I hear that. I still make do with a standard teka chin rest and a ridiculous amount of foam padding on top (~ 4cm) because I have a long neck (relative to the violin, not relative to the rest of my skeleton!) and have not been able to find a rest high enough. It works but is not ideal for down shifting.

Cue the long neck deniers and those that expect me to bend my neck into a pretzel.

March 15, 2013 at 11:40 PM · There has been a lot of damage to varnish from the time before chin rests. Of course, with student instruments, who cares, right?

March 16, 2013 at 01:15 AM · Eric, if you can't find a high enough chin rest, you could get a should....never mind.

March 16, 2013 at 02:34 AM · Messing with your students' chin rests seems rather neurotic to me. I'm not sure what the point is, other than to make them get used to something different later on. And when do you make that decision?

Louis Spohr didn't leave that much music of value, but he was right about the chinrest and the baton.

March 16, 2013 at 05:41 AM · > I suppose what we have here is the fixed/rigid

> hold school vs the no hold school.

I am at a complete loss to figure out what you mean by fixed/rigid. By filling the space between the collarbone and the jawbone, it makes it *easier* to rotate the violin on the long axis with the hands and the body, allowing for more effective bowing.

> And what is it I read in another post -

> that over 70% have serious issues with

> tension which limit their potential?

Statistics of this sort are meaningless...what study came to this conclusion, and on what sample size of the violin playing population?

Again I ask, what is your correlation between using a chinrest, and having tension while playing?

March 16, 2013 at 07:29 AM · Again I ask, what is your correlation between using a chinrest, and having tension while playing?

I've worked with a teacher who repaired broken violinists. It was always the shoulder! Using the chinrest with children, I found it a constant battle to prevent that tension - both shoulder and neck. Balancing on the collarbone and barring chin from touching the instrument (unless the neck is really short) cuts all that bother out. Let's face it, the violin is a freakish thing to hold! I'm just wishing to make it as natural as possible - not necessarily easier. After all, my approach requires substantial left hand development.

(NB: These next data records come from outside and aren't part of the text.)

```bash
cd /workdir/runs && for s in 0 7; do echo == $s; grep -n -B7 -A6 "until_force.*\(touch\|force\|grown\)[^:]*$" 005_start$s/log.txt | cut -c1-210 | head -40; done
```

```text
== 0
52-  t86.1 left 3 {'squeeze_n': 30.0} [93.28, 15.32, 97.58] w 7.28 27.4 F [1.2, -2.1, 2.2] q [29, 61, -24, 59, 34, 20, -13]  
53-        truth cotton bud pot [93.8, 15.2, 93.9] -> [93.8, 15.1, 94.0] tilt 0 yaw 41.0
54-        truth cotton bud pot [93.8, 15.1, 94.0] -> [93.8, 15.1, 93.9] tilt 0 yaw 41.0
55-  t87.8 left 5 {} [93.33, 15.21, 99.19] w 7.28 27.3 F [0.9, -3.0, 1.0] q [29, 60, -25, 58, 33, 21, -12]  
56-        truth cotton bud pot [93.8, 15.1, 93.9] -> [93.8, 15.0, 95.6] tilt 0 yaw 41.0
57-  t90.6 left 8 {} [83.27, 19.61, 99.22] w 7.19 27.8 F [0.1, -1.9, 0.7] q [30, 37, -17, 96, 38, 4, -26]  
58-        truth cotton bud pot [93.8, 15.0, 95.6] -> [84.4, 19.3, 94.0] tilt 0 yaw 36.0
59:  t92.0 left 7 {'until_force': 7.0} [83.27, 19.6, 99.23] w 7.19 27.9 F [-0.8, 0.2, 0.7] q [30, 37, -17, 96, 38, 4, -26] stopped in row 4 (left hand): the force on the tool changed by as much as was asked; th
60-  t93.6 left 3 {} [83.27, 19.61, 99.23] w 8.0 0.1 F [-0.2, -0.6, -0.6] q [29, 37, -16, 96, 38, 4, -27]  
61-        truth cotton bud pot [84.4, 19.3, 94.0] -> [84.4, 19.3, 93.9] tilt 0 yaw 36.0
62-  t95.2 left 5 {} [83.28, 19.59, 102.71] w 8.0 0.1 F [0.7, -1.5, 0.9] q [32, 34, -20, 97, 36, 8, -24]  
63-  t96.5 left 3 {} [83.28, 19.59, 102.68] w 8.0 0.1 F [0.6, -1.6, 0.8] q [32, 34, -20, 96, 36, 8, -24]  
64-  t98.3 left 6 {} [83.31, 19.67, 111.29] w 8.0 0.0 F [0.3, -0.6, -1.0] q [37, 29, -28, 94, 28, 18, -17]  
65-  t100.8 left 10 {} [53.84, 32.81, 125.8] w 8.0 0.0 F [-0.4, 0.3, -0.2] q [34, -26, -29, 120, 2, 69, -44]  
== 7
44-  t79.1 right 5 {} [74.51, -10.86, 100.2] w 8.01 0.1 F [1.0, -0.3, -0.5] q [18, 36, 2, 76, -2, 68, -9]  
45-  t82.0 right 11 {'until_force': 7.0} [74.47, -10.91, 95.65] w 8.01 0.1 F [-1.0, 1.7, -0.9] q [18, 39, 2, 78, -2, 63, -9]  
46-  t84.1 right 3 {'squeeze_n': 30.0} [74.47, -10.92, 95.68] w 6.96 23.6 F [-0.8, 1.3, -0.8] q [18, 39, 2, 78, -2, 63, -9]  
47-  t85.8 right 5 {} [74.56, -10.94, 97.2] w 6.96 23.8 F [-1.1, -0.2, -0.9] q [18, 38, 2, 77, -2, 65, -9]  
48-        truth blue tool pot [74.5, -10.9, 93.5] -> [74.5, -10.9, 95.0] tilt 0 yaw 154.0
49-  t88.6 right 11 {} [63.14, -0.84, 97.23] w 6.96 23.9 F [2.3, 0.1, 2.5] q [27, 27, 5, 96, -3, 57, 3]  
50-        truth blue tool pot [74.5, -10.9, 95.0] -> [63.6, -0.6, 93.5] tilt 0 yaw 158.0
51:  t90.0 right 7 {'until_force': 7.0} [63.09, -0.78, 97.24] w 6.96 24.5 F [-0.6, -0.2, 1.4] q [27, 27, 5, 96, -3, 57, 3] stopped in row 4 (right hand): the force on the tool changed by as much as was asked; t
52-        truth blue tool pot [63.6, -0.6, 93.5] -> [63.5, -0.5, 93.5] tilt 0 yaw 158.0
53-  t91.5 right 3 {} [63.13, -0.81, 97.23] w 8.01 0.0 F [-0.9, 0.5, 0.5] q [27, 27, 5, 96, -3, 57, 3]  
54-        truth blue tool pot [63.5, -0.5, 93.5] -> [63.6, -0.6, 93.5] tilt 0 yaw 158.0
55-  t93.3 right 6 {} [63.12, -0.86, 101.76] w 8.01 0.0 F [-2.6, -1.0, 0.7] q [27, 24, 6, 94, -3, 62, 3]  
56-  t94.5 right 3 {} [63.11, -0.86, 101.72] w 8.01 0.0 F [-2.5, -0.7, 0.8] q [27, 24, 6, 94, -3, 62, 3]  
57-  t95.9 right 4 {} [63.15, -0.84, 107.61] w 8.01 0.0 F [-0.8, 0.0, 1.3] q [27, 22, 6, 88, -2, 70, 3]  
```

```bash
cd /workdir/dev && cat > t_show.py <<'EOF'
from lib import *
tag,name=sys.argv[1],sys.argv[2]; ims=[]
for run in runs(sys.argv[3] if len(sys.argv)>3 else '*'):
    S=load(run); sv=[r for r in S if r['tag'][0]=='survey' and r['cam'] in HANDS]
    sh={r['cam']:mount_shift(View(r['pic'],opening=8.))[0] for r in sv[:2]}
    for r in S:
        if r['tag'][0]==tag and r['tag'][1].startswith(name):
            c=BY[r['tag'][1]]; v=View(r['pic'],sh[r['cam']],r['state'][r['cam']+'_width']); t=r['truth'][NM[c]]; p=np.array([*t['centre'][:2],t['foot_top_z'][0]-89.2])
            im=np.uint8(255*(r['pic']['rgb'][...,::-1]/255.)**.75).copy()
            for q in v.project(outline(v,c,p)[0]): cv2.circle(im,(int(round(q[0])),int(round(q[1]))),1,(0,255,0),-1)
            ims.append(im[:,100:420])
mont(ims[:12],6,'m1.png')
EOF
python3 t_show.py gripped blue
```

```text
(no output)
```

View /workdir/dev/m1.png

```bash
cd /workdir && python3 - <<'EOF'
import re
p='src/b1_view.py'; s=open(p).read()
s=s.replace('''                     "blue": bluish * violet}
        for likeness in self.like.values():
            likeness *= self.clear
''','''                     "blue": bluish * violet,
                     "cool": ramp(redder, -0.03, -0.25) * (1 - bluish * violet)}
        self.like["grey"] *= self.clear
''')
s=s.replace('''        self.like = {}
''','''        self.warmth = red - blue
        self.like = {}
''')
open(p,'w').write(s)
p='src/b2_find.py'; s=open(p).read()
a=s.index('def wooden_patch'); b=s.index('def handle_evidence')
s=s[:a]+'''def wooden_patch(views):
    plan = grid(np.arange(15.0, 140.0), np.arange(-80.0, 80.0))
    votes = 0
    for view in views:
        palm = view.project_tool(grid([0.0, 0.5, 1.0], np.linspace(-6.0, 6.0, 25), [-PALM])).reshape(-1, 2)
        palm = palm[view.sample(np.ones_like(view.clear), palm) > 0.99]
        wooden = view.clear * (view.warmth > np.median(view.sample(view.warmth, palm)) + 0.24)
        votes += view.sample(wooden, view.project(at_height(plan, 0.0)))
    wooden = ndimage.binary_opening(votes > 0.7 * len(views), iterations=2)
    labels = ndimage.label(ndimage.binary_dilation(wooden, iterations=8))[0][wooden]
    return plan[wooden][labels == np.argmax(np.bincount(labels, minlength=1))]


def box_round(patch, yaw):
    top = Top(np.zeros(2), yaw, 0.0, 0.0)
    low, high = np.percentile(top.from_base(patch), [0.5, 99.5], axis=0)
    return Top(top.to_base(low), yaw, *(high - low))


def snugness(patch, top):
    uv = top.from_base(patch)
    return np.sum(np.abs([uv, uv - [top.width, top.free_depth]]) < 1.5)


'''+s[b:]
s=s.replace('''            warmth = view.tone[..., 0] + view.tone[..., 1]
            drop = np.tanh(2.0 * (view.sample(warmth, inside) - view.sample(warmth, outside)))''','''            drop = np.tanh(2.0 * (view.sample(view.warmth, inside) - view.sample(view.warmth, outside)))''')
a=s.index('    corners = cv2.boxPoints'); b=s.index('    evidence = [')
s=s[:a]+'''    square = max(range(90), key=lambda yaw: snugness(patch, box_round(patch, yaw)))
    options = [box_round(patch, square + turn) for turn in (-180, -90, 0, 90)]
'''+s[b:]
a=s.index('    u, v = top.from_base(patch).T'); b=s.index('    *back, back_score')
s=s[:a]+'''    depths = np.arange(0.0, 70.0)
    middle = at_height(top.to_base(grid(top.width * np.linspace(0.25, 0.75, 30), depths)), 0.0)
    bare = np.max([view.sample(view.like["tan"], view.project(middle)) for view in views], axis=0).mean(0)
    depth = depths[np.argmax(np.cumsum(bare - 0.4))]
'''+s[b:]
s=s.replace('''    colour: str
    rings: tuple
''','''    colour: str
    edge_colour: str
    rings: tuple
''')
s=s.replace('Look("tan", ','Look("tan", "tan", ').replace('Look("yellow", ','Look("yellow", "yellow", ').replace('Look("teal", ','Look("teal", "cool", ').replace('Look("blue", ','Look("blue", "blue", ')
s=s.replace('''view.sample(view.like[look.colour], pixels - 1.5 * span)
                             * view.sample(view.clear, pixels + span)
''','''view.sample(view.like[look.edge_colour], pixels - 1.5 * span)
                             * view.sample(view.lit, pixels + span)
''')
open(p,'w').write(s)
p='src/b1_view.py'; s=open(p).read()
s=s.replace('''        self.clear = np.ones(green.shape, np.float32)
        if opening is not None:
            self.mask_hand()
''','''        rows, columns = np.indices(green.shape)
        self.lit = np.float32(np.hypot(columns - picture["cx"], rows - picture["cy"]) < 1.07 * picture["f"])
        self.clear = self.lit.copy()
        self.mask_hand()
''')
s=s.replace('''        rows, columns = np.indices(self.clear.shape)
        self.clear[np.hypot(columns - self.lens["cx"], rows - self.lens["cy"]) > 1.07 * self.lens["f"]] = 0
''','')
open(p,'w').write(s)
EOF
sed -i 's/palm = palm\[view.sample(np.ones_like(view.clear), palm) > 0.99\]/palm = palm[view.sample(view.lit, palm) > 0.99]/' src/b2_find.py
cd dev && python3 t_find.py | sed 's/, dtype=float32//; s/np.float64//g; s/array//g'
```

March 16, 2013 at 07:58 AM · I think Bud is saying that at an early stage of playing development, where it may not be absolutely essential for holding the instrument, it is better to eschew an (in all probability) ill fitting chin rest, than to use one and encourage bad posture by its use.

March 16, 2013 at 08:36 AM · Thanks Eric. Yes, it's a keep-it-simple-for-as-long-as-possible argument. By the way, and just to be facetious, how many bike teachers are there out there?

March 17, 2013 at 08:27 AM · I do like that idea John. Can't be that hard to make your own chinrests with an epoxy putty. I would think it would need to go hand in hand with an adjustable shoulder rest as necks in children can grow quite alarmingly. But then maybe the chinrest could be raised instead?

March 17, 2013 at 01:36 PM · Sirrah, a mighty jest indeed!